GIMME SHELTER- Sting operation: How to shoo yellowjackets

Peter Warren
Virginia Cooperative Extension, Agriculture & Natural Resources


Q: What's up with the yellowjackets?  Why are they hanging out at my picnic table, and what can I do to get rid of them?

A:  The yellowjacket population is at its peak at the end of the summer, as food is becoming scarce– which makes fall the worst time of the year for yellowjackets– but they're also noticeable this time of year as they search for food at picnic tables and in trash cans. In addition, their nests are often stirred up by people doing lawn work. 

Yellowjackets are wasps, and like their relatives the mud daubers, cicada killers, and European hornets, they fold their wings lengthwise when at rest, and are yellow and black in color. Their close relatives, the bald-faced hornets, look similar but are black and white instead.  

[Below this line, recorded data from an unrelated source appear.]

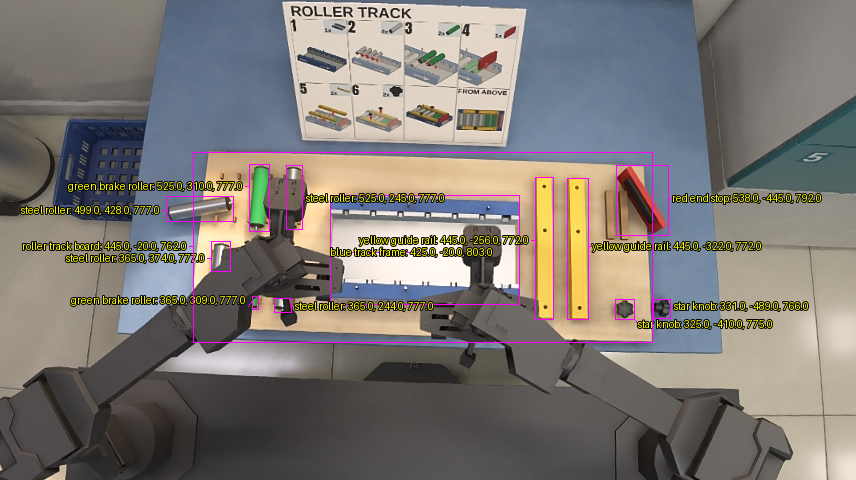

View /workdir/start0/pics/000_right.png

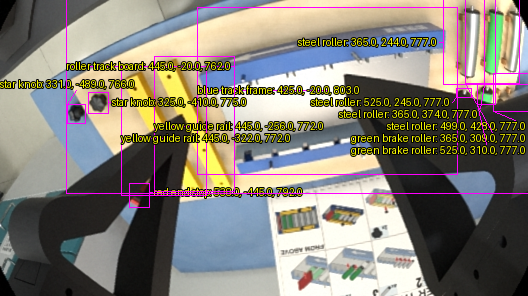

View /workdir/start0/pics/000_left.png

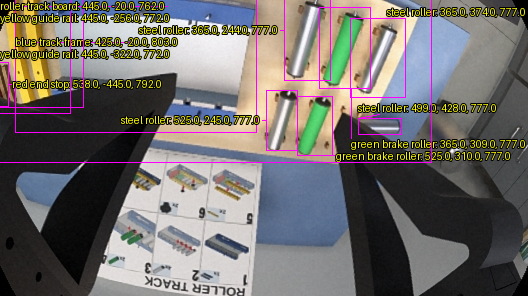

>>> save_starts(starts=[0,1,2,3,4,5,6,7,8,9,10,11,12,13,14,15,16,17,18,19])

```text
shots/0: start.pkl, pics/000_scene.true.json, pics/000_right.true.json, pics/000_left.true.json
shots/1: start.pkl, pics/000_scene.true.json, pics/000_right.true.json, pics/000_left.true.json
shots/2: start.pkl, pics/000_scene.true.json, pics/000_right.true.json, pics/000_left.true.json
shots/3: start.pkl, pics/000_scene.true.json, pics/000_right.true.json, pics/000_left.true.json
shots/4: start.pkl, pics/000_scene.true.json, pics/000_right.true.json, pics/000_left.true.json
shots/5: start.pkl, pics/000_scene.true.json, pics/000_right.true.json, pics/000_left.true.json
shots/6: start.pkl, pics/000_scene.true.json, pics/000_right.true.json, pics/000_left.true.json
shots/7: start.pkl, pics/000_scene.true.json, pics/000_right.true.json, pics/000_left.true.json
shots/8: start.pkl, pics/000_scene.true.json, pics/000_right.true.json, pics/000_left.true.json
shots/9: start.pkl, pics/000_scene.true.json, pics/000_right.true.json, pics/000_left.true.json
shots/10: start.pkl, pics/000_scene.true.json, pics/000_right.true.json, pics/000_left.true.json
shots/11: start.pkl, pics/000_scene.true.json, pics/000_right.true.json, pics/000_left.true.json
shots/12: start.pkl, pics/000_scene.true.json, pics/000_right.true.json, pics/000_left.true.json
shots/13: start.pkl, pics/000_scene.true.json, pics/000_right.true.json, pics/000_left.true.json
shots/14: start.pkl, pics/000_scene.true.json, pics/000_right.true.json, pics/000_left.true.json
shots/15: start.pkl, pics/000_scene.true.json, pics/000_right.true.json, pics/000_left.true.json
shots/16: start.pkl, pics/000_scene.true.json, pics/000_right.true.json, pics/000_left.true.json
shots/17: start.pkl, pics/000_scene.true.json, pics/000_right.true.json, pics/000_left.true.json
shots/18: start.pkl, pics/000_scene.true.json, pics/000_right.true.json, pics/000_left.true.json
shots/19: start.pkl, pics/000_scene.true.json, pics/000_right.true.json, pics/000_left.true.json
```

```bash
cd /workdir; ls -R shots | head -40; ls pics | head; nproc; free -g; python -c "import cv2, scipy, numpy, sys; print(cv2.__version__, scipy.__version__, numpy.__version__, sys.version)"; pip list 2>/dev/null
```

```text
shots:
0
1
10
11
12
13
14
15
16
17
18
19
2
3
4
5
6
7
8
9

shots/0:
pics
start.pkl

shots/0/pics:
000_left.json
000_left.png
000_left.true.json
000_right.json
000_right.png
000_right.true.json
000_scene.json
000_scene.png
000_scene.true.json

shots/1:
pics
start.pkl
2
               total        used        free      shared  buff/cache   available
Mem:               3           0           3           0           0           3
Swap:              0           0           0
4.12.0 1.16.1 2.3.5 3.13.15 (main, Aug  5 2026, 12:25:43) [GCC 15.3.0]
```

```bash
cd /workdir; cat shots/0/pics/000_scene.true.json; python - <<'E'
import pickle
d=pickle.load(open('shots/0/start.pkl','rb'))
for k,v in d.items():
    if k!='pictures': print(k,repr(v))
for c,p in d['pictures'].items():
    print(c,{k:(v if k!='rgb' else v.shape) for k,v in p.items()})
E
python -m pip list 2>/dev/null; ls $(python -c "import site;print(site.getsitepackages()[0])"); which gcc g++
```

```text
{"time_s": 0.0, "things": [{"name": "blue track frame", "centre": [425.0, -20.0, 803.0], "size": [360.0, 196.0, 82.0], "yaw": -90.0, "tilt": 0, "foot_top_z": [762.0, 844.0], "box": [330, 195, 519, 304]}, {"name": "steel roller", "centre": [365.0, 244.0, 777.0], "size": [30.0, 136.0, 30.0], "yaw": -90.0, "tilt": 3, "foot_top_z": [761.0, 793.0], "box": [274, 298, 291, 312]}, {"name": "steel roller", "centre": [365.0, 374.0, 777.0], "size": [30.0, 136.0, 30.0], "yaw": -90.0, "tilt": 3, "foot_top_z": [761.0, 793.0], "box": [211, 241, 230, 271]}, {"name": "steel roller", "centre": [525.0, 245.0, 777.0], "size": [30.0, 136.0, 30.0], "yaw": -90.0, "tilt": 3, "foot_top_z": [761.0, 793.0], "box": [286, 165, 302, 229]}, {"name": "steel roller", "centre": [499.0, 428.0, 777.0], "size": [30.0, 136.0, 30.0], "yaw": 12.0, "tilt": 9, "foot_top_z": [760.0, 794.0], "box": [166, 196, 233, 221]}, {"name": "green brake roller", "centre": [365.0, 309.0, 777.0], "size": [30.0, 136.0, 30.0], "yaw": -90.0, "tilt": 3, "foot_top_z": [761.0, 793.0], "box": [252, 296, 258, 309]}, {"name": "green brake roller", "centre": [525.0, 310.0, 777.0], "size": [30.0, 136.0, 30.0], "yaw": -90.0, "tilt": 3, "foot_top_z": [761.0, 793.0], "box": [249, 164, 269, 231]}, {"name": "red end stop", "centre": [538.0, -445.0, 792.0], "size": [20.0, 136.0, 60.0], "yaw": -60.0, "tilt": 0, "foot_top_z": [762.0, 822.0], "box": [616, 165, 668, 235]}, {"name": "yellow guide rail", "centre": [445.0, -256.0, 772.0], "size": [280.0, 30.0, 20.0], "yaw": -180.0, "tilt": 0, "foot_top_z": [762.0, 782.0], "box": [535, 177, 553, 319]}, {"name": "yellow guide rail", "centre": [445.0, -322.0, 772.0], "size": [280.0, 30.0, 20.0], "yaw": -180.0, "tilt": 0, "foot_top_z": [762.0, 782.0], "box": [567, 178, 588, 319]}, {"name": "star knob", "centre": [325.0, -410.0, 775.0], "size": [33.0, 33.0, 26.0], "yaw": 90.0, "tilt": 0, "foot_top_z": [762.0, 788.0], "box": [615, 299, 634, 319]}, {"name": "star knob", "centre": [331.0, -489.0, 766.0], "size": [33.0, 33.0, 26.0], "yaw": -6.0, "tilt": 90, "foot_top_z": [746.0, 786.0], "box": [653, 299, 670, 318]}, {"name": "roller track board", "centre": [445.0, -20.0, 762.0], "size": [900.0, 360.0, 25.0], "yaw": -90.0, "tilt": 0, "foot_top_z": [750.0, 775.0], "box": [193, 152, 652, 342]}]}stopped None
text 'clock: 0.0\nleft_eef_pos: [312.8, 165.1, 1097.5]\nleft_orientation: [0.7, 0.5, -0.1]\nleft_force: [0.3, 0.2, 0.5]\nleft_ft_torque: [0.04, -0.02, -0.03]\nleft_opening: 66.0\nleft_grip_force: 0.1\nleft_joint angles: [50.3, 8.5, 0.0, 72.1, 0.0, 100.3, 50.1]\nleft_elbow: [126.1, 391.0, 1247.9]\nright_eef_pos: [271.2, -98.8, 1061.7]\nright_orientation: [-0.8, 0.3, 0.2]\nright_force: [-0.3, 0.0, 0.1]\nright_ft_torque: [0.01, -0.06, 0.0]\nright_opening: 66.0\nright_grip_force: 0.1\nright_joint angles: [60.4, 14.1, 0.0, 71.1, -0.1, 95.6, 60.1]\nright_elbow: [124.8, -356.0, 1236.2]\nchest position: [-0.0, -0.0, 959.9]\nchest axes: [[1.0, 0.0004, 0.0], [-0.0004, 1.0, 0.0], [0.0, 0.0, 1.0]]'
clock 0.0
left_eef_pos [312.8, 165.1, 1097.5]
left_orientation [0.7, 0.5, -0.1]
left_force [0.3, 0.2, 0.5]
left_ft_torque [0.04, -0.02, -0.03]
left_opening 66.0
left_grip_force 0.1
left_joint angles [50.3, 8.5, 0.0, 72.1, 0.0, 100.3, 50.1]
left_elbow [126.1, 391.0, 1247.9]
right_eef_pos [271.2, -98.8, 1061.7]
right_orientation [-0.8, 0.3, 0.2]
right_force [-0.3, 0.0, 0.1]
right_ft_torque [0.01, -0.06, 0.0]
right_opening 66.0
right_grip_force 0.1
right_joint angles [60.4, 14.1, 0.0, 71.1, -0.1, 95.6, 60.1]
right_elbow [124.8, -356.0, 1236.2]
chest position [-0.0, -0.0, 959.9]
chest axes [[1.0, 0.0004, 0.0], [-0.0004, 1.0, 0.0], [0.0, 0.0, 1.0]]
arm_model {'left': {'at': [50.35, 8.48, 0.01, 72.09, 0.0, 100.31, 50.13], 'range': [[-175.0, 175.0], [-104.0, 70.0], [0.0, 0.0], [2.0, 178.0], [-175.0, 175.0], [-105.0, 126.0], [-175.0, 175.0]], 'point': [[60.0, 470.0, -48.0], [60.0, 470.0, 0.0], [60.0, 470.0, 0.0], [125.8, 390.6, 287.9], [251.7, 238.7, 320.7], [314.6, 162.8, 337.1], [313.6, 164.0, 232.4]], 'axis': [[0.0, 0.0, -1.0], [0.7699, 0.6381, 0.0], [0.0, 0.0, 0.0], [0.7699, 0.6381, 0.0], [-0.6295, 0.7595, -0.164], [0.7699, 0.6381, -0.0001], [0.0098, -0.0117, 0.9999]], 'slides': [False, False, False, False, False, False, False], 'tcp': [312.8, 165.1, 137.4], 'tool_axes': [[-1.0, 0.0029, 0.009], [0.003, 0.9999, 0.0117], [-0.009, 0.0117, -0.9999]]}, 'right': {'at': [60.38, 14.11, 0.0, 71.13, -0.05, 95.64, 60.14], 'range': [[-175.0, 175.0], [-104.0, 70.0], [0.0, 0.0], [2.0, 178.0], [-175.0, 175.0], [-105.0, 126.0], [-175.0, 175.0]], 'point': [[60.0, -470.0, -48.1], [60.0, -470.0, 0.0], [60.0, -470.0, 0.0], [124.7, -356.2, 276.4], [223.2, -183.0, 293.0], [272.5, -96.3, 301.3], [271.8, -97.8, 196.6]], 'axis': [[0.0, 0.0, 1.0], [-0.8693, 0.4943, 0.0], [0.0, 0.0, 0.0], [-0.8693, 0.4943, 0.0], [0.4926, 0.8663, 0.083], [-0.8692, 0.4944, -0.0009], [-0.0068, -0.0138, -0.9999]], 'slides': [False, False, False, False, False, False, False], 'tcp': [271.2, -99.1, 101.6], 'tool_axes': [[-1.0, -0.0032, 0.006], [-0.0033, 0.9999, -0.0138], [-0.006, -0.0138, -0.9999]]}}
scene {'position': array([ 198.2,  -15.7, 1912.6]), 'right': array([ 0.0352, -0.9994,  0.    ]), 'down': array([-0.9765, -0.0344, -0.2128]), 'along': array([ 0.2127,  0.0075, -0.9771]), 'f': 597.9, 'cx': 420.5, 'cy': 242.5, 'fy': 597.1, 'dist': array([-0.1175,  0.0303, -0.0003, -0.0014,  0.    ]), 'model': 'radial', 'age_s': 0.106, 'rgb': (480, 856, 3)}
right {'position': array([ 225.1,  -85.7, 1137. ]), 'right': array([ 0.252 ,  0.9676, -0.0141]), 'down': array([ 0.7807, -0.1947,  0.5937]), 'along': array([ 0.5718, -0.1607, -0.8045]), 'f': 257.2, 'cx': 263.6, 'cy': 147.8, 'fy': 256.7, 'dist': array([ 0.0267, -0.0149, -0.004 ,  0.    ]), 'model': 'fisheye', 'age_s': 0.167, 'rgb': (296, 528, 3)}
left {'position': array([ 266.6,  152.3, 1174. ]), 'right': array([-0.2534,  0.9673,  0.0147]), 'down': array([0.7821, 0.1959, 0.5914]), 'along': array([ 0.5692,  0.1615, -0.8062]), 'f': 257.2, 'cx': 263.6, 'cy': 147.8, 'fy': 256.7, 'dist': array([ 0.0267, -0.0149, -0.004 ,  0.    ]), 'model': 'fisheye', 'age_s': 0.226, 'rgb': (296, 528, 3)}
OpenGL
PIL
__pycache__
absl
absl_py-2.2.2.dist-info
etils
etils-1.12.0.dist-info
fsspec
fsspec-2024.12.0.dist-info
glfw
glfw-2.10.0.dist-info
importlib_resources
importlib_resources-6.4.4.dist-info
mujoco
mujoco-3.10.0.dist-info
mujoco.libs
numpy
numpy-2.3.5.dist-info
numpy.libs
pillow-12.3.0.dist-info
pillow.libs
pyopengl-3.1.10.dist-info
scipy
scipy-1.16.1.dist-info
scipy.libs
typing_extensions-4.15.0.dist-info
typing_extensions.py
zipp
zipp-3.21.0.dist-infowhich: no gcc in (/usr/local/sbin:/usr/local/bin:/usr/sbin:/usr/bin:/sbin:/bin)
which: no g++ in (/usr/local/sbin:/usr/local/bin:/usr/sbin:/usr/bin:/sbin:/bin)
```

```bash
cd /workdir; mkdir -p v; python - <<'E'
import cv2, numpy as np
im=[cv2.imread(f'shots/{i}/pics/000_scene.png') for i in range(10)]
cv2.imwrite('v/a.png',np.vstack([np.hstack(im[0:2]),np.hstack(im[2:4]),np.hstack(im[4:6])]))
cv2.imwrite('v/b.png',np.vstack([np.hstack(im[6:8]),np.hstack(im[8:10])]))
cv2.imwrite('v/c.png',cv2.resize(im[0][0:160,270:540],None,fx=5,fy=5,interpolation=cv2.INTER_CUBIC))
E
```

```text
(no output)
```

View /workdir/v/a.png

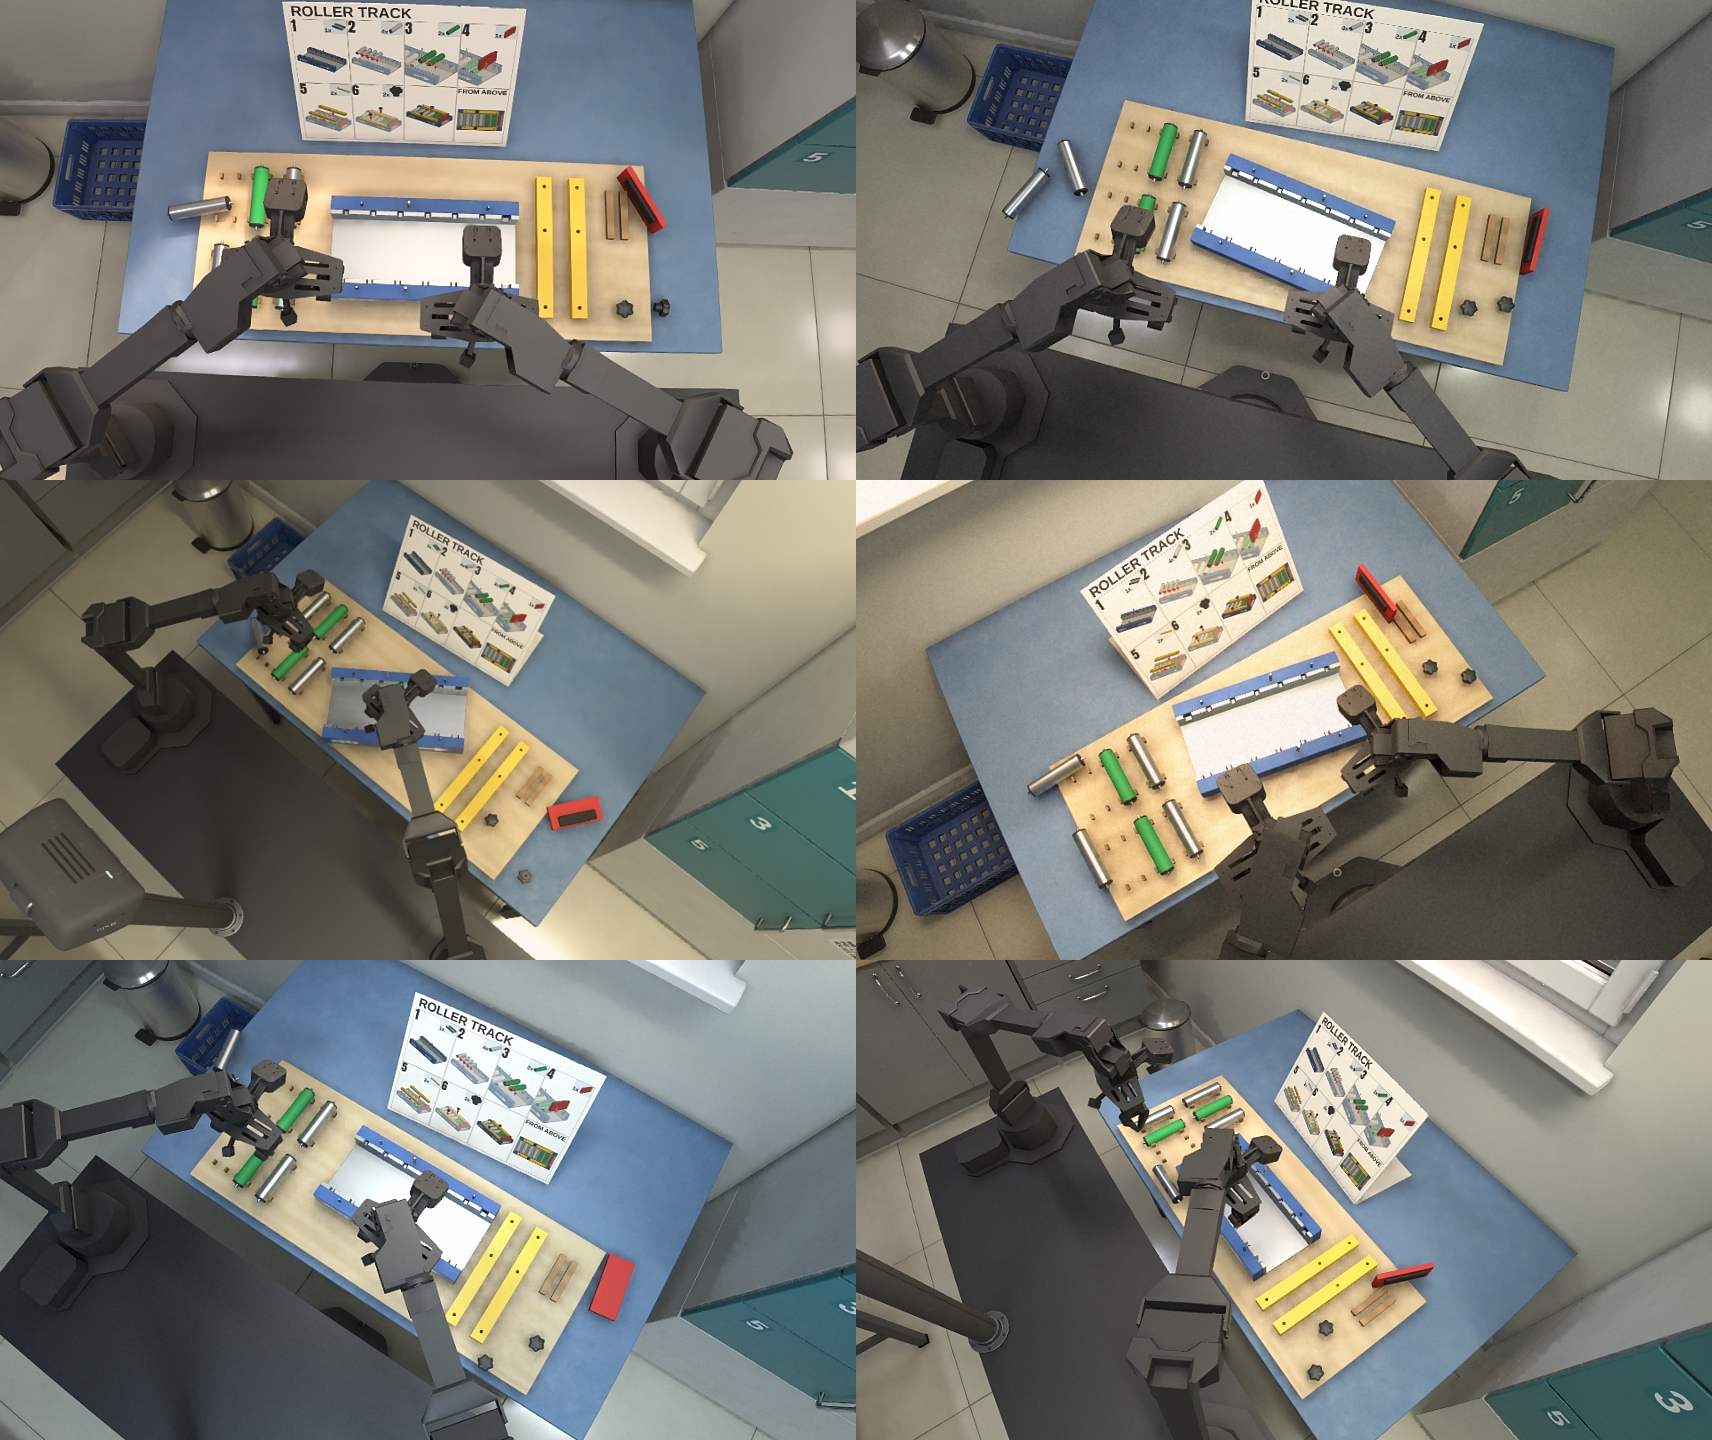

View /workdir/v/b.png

Like all wasps, yellowjackets prey on a wide variety of insects and other arthropods and can be considered beneficial when they stay out of your way. Yellowjackets are unusual in that they forage on foods consumed by people, especially sweets and meats. They love to visit garbage cans, rotting fruit, rotting meat, and soft drinks. 

Yellowjackets are venomous and have a stinger that can inject very painful venom into the skin. Some build underground nests while others build aerial nests. A paper envelope surrounds yellowjacket nests, and inside are layers of comb with brood cells similar to bee cells. Normal colonies have from 75 to 5,000 worker yellowjackets.

Yellowjackets are at their most dangerous when one of their underground nests is disturbed or stepped on– this usually occurs in wooded areas and can result in hundreds of stings. The stinger of the yellowjacket is not barbed like that of the bees, so they can sting repeatedly. 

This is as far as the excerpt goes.